When I say an active choice I do literally mean something that is an action (or lack thereof) in your life. Putting on your shoes and walking around the block, eating a carrot instead of chips, not buying that new game that just came out, putting pigment on that brush and applying it to the canvas. As long as it is something that physically moves you toward your final objective that is the crucial first step. It shows that it isn’t impossible to start, that accomplishing small tasks as part of the whole is do able, and even if it’s as small as going on that walk to start your diet you can point to it and say “I did that, and I can do this”

Recently I’ve been struggling with feeling like my time has constricted itself to the point that I have no time to be creative, to really create new content and art that I feel is important. So I’ve made two changes that I know will help me. First I’ve looked at other things that I have done this semester. I may not have made any “art” per say, //giphy.com/embed/RI6uwElqPErrq

A silly little thing I made, I call it “Penguin Execution”

but I have broadened my horizons with blogging, and making the couple videos for other classes. These are still very valuable skills to have in creative creation and framing that in that way has helped me feel a little better about it. Second I’ve decided that I will begin writing or editing a piece once a week for a minimum of 30 minutes without interruption, which means no cell phone! This is my actionable goal, and honestly I have to stick with it, just to get things down. I’ve told myself I’m not shooting for Shakespeare here, just getting words on the page is important because especially in the creative process sometimes you don’t know what you’re putting down is good until after it’s already there. I could also just write utter crap, but that could be the crap that spurs the golden thought, or the groundwork for a great scene after editing it. Honestly it doesn’t matter, just getting something done to progress my goal is the key to get things going.

When it comes to life and our choices it really does boil down to “if you always put in what you’ve always put in you’ll get in return what you’ve always gotten.” If you want to change something about your life then find one thing, it doesn’t even matter how small, and start there. Maybe you’re trying to write the next big movie script but can’t seem to get past character and world development. Cool, just writing even one line of dialogue a day is a start.
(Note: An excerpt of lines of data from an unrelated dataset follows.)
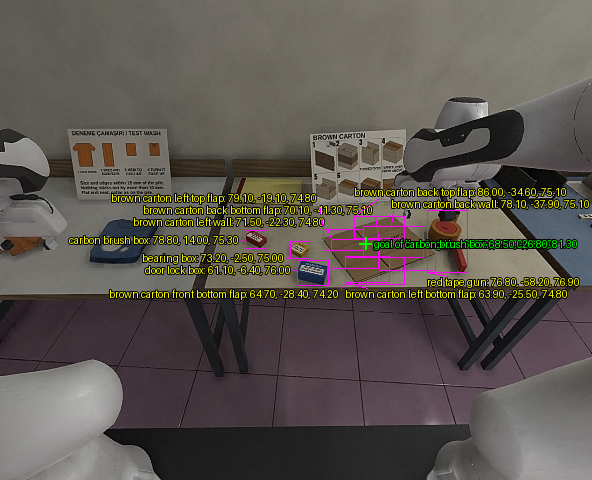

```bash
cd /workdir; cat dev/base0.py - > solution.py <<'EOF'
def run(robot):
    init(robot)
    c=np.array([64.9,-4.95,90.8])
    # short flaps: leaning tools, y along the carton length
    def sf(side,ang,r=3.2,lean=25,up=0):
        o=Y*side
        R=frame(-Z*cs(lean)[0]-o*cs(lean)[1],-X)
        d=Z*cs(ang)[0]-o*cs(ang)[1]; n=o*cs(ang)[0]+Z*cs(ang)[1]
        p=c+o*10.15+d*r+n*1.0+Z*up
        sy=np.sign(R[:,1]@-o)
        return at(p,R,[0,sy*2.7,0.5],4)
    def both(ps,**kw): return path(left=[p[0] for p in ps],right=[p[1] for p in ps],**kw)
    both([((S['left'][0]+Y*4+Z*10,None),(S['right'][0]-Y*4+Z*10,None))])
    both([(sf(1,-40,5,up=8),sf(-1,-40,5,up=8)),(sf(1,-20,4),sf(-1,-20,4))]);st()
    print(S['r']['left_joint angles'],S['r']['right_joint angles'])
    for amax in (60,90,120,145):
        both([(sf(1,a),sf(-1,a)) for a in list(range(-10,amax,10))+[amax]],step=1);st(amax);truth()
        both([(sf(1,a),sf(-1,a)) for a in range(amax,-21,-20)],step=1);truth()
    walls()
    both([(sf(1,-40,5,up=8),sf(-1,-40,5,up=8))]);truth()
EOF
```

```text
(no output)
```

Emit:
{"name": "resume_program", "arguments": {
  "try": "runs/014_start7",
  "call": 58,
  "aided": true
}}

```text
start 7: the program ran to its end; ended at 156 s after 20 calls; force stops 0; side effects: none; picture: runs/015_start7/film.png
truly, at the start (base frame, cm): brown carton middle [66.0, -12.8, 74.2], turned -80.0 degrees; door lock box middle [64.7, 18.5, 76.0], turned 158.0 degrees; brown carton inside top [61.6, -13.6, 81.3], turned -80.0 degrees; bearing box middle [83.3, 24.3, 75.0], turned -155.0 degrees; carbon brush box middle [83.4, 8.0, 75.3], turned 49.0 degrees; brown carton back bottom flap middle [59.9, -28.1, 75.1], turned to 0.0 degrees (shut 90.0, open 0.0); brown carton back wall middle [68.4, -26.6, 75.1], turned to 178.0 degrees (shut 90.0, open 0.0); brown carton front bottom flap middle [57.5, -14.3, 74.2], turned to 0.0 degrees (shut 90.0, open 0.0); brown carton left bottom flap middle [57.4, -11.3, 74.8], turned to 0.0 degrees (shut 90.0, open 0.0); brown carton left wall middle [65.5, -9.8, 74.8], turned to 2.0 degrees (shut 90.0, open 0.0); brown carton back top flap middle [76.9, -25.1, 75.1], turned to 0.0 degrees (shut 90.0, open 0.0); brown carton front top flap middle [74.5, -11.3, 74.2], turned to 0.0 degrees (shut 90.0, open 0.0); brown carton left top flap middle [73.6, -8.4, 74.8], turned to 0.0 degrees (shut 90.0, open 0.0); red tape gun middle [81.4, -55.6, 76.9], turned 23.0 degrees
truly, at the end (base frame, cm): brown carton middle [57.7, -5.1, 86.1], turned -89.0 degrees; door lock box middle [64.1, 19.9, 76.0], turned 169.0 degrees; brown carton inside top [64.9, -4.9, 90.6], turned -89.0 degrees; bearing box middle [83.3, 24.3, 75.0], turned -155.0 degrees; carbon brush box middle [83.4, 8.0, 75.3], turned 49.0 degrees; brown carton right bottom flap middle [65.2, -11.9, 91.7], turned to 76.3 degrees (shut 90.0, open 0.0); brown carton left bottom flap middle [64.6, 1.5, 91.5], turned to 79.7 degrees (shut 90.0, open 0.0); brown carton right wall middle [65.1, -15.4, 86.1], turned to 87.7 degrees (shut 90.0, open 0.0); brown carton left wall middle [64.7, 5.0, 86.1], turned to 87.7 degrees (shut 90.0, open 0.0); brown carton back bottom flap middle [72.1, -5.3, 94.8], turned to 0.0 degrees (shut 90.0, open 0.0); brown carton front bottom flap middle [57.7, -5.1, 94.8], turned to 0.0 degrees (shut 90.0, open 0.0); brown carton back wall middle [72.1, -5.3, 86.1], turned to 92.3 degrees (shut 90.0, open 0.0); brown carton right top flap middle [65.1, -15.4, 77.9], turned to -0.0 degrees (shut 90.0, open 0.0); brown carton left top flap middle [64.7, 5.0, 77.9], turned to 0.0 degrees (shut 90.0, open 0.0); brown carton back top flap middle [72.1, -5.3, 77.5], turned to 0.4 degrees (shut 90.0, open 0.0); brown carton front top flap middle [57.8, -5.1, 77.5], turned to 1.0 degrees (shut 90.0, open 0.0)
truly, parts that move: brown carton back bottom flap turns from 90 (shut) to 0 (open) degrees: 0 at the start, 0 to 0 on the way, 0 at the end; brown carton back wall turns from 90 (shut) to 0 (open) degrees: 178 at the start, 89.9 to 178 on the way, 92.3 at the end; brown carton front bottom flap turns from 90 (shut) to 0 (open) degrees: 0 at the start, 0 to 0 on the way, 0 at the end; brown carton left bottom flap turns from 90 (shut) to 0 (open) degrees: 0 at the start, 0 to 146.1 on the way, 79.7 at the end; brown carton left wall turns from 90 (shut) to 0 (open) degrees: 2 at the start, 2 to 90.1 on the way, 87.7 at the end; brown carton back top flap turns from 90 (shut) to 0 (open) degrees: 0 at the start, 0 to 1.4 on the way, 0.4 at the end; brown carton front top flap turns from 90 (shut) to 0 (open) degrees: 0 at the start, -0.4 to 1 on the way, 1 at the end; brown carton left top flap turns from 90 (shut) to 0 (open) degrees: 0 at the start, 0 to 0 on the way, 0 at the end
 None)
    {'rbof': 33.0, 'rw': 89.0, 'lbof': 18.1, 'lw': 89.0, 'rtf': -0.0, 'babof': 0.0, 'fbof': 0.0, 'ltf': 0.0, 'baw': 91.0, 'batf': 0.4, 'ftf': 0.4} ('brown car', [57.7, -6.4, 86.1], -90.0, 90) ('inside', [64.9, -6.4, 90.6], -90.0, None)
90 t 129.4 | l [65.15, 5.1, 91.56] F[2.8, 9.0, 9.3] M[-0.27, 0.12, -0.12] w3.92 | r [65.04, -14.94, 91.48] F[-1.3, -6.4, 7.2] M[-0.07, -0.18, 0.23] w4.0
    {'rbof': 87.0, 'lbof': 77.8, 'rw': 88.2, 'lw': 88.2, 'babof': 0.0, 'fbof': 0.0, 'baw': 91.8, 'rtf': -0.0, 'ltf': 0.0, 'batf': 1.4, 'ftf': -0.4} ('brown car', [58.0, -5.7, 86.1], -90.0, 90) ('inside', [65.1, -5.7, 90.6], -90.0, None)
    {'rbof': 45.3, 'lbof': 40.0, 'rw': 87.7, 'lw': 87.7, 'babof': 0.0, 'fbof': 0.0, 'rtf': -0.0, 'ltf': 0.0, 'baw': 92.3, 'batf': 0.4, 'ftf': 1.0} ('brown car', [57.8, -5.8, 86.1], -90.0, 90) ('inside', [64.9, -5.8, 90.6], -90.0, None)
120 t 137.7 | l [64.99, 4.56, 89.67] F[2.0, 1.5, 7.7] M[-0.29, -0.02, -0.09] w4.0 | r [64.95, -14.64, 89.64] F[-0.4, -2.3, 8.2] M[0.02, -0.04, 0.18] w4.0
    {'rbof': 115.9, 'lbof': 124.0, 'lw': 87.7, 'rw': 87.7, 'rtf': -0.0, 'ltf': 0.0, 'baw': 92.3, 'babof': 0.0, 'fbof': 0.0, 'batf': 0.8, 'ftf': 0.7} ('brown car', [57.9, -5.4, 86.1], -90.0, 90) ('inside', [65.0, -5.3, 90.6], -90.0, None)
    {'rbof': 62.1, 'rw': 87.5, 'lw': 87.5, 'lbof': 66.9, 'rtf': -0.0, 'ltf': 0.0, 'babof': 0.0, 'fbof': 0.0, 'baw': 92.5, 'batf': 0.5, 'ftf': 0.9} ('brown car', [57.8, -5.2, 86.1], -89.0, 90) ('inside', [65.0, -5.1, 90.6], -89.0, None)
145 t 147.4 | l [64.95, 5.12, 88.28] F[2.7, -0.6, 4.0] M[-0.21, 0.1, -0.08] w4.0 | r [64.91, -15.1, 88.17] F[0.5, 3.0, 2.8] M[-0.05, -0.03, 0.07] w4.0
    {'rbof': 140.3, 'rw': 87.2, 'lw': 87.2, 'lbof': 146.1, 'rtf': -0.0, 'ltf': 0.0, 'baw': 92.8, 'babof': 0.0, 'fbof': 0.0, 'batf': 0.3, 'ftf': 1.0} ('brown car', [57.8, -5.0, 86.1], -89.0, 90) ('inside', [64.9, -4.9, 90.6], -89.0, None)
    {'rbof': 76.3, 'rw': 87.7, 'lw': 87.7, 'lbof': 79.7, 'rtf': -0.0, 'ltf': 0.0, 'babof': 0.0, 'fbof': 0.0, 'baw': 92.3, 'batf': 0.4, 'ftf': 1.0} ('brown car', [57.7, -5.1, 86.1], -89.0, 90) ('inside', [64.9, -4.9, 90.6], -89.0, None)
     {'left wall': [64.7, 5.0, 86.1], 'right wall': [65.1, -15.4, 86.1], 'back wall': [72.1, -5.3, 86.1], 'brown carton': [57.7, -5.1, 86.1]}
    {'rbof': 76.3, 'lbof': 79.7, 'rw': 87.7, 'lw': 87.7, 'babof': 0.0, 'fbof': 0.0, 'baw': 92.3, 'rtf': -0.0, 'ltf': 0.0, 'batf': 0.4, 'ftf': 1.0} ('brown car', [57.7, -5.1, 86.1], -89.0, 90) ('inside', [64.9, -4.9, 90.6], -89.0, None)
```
The key here is to make a change that echoes across your life, to pull the trigger on something that is actionable to you.
So what is it that you have been putting off because it seems too daunting? What is that thing that you know you should do but just haven’t got around to it yet? Well, this is the time to do it. I’m not asking you to plan every tiny detail, but get a rough idea on where you want to go and start with one item. One task that will move you in the right direction. Once your done with that one, make another, and another, and…. But for now, just one, small, task, to finish is all you need. If someone needs a little advice, help them out, share this with them and offer to help them be accountable for their task. We can help each other grow and learn too. Until next time Pengminions!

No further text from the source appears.